Former Black Sabbath bassist Geezer Butler said he “went nuts” with boredom after the band ended its career.

They played their final show in February 2017, after which he initially enjoyed the feeling of having no calls on his time – but that feeling didn’t last.

“After 18 months of retirement, I would have said yes to anything,” Butler told Billboard. “After Sabbath finished, I just wanted to take time off and wake up every day and think, ‘Oh, great, I’ve got nothing to do today.’ That was okay for a year. After I put on about 20 pounds and watched every TV show there was, I just went nuts.”

He said he’d spent “a couple months” not playing any music before he started considering the possibility of a solo album, but around that point came the invitation to join Deadland Ritual alongside ex Guns N’ Roses and Velvet Revolver drummer Matt Sorum, Billy Idol guitarist Steve Stevens and Apocalyptica vocalist Franky Perez.

“We sat down at my favorite vegan restaurant, Crossroads on Melrose Avenue, and talked about different music, and the kind of things I was thinking about,” he recalled. “And the end of it, they all say, 'We want you to join the band. Do you want to join?' And I says, 'Yeah.’”
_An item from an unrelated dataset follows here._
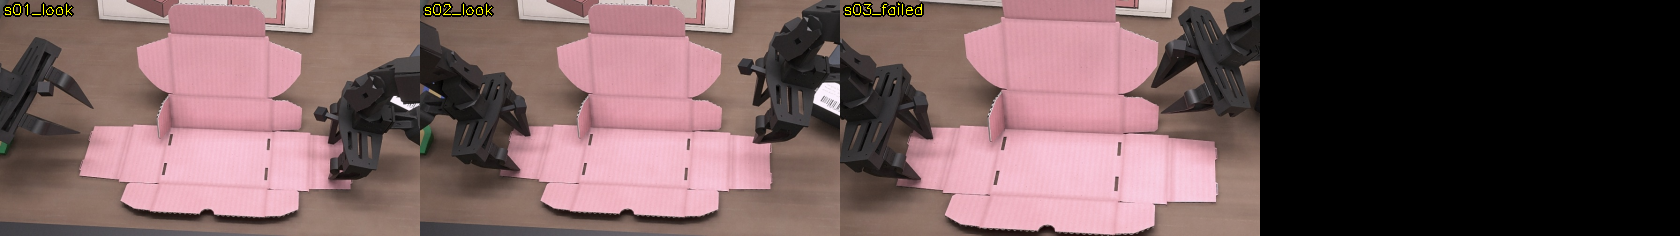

They initially recorded three tracks, but Butler said he reworked one of them, “Broken and Bruised,” because he felt it was too much like his former band. “I said, ‘I like the song, but some of it needs to be changed,’" he explained.

"We got together and Franky eventually came up with the lyrics, and after I joined, I sort of pointed out the bits that needed changing and we went from there. There was a part that sounded too much like Sabbath. The whole song has sort of a Sabbath-y vibe. You'd listen to it and think it was Sabbath. So we changed that a little bit.”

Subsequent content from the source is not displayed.